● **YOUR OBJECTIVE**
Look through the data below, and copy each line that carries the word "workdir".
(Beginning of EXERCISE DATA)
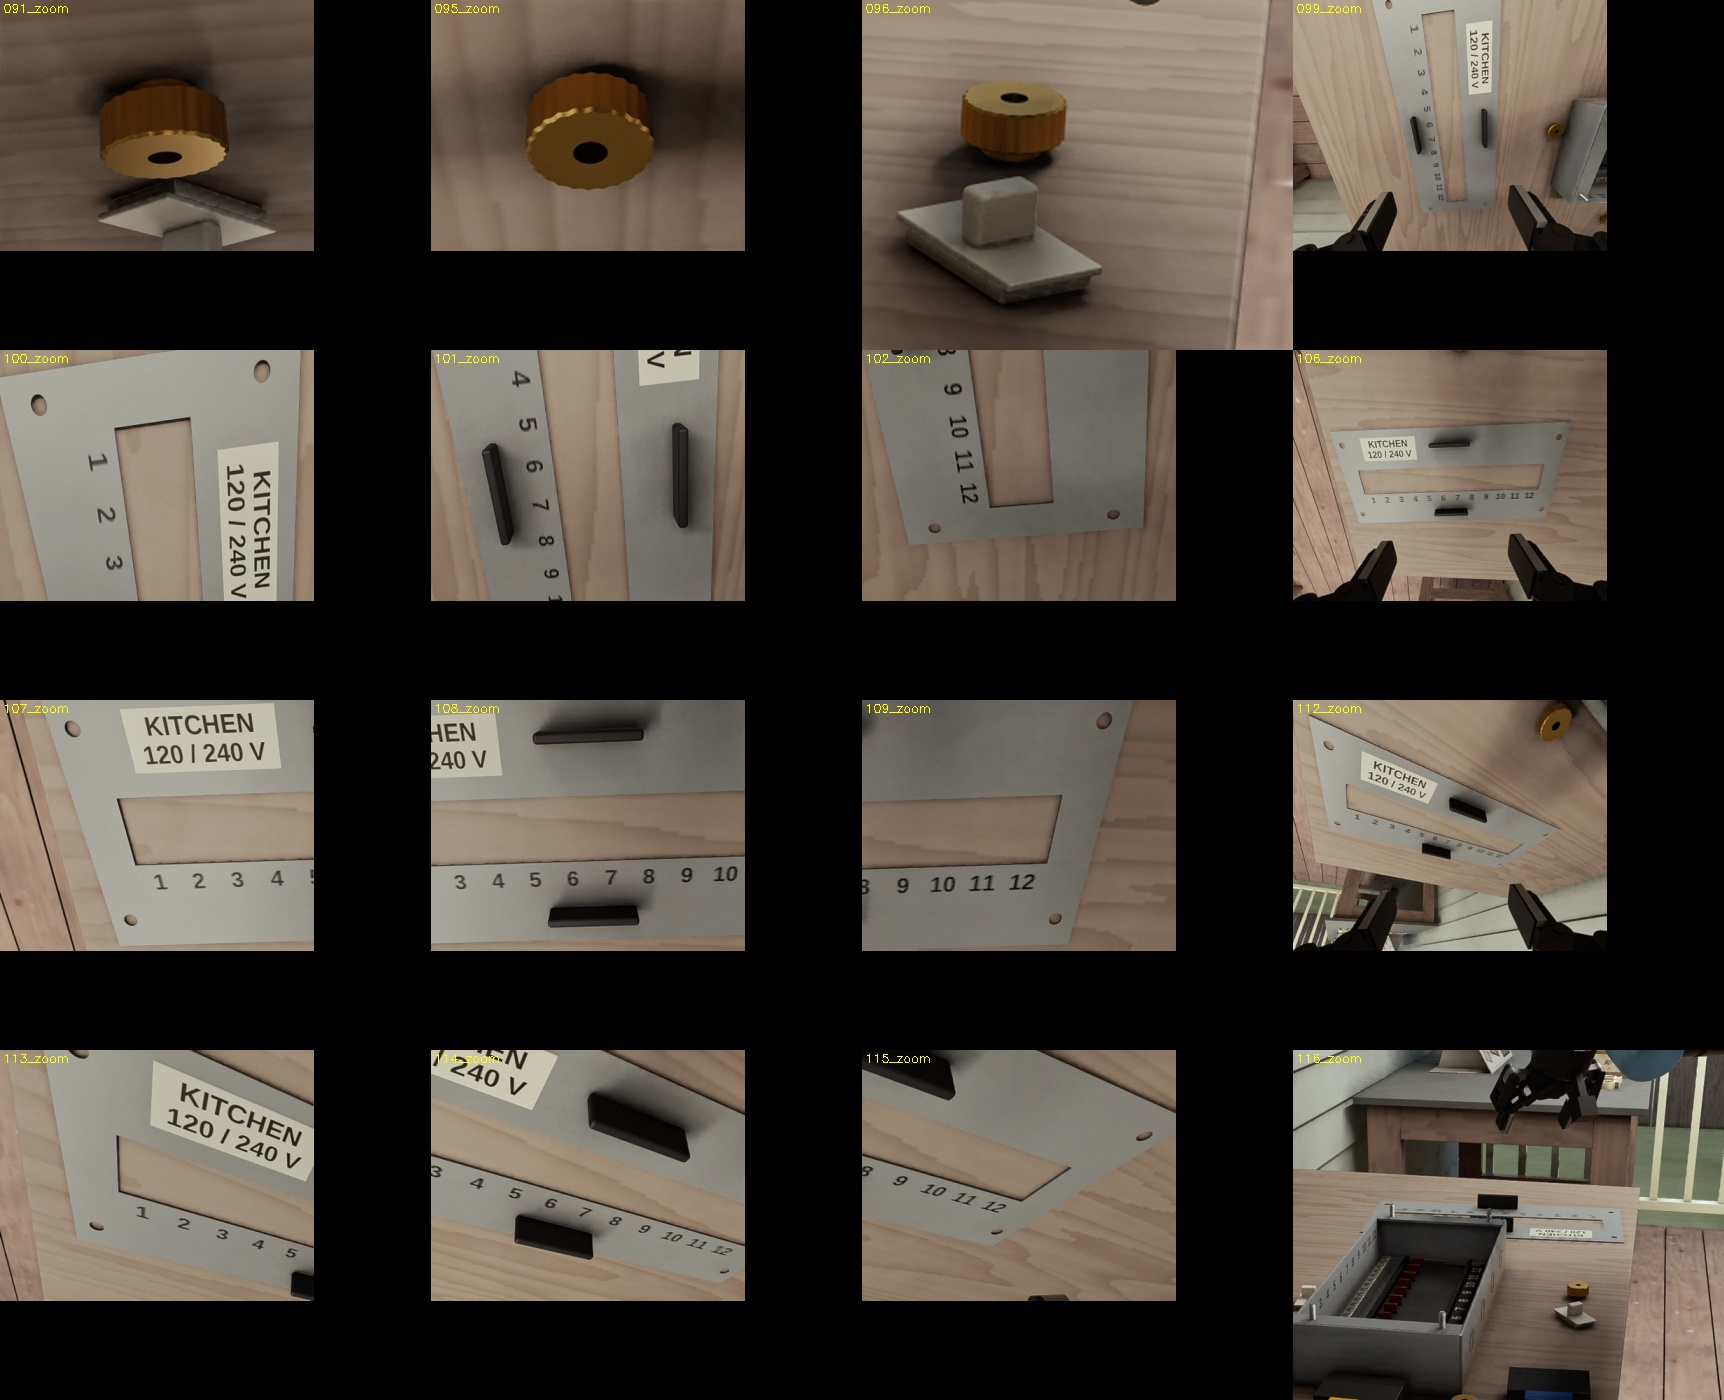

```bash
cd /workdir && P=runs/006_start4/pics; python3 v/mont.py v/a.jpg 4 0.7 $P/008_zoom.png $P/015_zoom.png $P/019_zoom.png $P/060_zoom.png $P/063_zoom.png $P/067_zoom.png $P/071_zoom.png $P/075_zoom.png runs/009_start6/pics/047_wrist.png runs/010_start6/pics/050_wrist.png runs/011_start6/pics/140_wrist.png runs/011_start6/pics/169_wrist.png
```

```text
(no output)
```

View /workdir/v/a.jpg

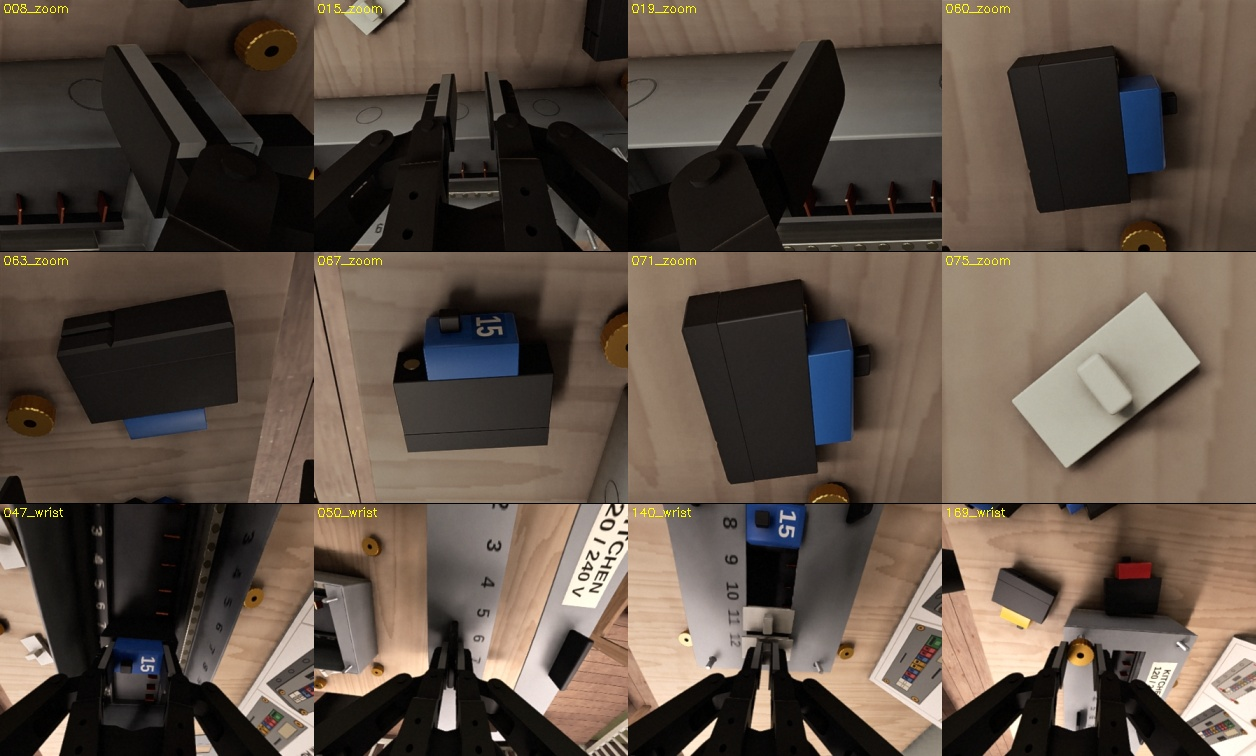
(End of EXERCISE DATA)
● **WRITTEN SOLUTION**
cd /workdir && P=runs/006_start4/pics; python3 v/mont.py v/a.jpg 4 0.7 $P/008_zoom.png $P/015_zoom.png $P/019_zoom.png $P/060_zoom.png $P/063_zoom.png $P/067_zoom.png $P/071_zoom.png $P/075_zoom.png runs/009_start6/pics/047_wrist.png runs/010_start6/pics/050_wrist.png runs/011_start6/pics/140_wrist.png runs/011_start6/pics/169_wrist.png
View /workdir/v/a.jpg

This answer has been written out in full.